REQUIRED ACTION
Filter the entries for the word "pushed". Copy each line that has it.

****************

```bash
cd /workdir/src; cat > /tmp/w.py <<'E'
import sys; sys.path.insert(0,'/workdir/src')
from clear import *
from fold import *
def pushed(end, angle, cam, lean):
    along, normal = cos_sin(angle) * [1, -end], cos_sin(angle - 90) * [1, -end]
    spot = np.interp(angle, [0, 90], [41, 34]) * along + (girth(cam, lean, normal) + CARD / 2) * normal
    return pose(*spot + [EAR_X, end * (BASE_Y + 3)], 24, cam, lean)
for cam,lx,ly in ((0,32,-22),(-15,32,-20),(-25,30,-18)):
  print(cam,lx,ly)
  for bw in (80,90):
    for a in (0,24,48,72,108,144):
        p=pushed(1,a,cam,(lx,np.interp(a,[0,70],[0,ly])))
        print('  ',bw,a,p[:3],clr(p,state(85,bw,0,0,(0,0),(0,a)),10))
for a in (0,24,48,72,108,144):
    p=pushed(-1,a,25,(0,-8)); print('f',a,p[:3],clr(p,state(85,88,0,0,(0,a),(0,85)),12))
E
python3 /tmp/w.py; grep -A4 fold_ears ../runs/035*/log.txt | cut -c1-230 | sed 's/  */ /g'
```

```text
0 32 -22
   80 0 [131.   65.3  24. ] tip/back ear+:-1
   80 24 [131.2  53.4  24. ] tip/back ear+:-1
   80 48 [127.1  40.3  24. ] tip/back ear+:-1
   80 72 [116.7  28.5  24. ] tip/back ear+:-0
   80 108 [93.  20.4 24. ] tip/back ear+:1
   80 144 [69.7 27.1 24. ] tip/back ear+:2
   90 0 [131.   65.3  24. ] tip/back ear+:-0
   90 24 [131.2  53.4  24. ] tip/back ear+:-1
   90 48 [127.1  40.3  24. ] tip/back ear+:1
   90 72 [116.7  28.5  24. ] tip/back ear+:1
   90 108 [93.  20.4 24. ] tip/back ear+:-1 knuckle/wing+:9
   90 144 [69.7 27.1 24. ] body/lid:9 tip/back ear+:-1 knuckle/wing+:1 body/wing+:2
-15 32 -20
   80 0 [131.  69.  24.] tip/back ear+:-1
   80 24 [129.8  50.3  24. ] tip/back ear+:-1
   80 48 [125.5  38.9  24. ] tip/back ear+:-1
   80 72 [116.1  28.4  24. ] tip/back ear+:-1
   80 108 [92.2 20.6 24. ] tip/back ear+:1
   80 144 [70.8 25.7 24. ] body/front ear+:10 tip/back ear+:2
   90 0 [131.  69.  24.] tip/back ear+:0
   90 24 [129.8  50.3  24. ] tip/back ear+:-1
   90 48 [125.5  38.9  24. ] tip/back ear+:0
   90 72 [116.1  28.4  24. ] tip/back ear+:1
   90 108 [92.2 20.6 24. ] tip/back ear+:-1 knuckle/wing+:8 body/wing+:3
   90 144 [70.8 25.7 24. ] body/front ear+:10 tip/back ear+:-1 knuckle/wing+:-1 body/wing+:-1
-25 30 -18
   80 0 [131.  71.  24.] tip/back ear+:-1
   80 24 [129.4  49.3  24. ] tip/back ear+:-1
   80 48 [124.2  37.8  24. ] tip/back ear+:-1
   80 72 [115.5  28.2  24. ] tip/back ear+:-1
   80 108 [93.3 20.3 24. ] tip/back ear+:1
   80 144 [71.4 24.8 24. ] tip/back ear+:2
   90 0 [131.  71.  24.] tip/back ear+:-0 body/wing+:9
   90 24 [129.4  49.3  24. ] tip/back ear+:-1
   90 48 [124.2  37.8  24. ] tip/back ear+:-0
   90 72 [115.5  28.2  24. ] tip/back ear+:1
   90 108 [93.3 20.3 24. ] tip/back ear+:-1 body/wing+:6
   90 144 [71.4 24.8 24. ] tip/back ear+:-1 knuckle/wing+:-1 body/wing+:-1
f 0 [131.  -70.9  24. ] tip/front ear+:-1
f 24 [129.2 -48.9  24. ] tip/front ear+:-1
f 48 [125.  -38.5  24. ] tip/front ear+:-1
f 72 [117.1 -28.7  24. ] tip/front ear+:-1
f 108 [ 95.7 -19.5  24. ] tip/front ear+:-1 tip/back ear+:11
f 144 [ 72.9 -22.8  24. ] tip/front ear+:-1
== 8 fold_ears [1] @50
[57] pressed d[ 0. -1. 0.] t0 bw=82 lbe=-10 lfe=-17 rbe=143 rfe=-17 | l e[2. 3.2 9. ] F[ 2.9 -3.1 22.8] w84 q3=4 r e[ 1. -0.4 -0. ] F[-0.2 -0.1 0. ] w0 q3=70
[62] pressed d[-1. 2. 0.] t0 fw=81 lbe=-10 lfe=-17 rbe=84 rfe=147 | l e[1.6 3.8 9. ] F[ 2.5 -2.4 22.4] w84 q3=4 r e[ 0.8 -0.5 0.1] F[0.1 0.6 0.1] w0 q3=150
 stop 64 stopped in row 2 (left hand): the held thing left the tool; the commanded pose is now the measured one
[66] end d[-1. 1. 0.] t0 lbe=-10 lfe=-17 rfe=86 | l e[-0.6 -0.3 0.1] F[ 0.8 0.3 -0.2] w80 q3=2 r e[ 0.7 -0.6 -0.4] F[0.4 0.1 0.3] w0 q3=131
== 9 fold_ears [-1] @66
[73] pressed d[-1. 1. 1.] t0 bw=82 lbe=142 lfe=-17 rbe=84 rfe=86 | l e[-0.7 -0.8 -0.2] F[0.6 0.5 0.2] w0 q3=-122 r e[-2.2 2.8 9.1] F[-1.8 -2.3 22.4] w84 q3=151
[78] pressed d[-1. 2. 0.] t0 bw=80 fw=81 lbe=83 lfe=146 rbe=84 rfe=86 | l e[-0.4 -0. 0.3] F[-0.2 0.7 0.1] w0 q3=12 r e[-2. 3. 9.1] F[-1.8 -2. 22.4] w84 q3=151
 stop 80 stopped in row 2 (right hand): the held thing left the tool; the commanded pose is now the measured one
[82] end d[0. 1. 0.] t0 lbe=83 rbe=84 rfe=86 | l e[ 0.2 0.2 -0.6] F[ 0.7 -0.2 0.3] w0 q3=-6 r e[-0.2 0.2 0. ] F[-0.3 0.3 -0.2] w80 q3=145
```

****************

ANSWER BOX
def pushed(end, angle, cam, lean):
        p=pushed(1,a,cam,(lx,np.interp(a,[0,70],[0,ly])))
    p=pushed(-1,a,25,(0,-8)); print('f',a,p[:3],clr(p,state(85,88,0,0,(0,a),(0,85)),12))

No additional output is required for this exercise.